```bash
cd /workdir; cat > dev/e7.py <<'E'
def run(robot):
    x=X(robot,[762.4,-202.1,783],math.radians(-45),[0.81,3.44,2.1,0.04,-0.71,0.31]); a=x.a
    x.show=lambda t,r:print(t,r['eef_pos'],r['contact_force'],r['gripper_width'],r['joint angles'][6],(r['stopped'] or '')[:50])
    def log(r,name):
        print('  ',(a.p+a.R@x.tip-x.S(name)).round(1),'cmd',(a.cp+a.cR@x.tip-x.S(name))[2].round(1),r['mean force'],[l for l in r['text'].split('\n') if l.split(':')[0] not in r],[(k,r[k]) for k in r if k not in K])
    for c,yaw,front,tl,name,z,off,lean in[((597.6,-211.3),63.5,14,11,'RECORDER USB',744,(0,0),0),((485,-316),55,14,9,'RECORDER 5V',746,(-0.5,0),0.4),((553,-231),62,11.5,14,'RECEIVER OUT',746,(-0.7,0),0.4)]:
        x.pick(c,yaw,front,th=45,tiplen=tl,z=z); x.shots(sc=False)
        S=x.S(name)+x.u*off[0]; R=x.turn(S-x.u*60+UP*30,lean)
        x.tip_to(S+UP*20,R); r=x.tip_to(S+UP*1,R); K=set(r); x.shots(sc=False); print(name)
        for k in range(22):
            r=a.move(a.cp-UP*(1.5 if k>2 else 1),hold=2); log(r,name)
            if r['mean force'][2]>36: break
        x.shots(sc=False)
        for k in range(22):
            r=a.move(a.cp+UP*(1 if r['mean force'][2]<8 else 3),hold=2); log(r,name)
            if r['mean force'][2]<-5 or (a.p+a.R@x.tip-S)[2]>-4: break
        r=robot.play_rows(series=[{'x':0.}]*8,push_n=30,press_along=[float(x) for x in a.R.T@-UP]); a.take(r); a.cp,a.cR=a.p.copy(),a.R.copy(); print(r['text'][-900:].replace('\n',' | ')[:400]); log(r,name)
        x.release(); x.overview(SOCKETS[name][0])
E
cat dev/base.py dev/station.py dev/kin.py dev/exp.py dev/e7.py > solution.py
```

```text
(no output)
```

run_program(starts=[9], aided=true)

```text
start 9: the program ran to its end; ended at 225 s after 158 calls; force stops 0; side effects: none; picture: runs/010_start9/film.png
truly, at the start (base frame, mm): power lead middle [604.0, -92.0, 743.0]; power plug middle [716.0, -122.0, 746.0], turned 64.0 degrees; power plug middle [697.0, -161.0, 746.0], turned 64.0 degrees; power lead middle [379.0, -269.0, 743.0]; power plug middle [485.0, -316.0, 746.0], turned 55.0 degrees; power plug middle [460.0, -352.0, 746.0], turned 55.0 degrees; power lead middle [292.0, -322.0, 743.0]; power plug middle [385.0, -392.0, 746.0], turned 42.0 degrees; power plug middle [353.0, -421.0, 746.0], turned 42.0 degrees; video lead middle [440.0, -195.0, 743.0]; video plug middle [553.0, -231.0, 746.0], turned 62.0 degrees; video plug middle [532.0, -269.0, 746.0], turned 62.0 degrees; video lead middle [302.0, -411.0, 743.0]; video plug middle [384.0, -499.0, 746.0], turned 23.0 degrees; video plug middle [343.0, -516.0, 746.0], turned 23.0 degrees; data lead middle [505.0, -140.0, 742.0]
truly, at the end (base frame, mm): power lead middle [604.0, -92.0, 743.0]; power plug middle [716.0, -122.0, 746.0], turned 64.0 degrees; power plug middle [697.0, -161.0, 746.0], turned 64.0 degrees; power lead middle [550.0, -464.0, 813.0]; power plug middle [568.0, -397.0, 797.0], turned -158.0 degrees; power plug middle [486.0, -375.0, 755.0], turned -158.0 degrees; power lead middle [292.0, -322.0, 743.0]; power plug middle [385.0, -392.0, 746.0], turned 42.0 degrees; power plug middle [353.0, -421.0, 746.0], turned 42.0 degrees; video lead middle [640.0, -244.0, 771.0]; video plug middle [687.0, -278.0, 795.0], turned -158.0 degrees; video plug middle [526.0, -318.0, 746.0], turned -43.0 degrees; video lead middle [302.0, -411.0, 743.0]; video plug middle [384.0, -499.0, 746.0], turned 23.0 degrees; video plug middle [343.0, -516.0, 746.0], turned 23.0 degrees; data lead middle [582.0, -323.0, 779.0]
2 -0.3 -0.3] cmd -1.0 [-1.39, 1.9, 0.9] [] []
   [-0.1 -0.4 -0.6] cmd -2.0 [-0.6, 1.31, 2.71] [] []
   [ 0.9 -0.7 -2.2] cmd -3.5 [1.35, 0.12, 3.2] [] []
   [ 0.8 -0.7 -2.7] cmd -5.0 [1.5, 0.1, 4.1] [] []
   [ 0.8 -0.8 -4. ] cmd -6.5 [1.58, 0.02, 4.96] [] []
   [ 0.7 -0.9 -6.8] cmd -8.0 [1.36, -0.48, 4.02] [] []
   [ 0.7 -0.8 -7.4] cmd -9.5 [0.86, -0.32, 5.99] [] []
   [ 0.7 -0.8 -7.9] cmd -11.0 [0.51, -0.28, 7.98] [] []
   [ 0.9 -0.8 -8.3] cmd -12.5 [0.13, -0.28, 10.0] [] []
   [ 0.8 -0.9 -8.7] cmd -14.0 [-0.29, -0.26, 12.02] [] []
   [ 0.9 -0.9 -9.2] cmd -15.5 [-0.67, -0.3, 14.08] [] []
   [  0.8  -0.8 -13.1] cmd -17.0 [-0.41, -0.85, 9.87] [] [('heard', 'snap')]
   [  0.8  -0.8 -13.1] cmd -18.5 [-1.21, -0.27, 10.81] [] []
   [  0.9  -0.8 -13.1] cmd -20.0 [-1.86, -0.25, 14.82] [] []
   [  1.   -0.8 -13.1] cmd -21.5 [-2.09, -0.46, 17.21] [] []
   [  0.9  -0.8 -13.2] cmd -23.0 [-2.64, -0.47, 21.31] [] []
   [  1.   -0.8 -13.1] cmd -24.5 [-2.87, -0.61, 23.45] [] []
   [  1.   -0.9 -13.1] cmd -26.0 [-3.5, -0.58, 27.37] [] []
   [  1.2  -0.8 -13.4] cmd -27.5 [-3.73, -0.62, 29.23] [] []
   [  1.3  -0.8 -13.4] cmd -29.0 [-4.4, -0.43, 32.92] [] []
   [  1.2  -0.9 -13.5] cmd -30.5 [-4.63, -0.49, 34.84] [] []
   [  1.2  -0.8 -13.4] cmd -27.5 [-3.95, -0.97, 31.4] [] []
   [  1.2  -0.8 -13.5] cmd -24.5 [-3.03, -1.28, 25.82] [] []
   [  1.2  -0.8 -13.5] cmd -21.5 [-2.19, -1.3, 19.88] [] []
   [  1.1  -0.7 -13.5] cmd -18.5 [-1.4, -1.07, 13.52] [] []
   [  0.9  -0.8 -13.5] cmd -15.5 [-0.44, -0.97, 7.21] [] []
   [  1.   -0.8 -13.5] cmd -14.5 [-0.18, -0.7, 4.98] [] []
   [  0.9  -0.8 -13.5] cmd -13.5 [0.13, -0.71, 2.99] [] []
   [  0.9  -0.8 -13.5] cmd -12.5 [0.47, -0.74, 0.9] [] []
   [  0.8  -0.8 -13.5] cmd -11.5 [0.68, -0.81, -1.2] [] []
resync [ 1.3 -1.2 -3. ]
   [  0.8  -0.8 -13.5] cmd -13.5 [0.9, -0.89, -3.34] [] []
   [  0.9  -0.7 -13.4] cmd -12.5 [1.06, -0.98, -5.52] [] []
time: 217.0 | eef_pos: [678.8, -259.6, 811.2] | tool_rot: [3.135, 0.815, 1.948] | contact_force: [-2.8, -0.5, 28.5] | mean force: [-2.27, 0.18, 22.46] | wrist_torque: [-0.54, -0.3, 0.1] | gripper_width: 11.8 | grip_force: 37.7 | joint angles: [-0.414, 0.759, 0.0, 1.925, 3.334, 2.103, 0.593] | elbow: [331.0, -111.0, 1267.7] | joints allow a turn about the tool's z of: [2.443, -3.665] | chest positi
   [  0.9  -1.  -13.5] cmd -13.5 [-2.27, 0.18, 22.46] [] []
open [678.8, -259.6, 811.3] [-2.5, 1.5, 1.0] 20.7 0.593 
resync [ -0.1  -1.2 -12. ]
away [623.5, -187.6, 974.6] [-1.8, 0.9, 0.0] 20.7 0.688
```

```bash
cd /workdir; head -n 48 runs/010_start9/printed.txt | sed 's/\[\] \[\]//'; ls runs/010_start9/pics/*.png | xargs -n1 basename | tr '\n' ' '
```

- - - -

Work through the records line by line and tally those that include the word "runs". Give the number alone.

2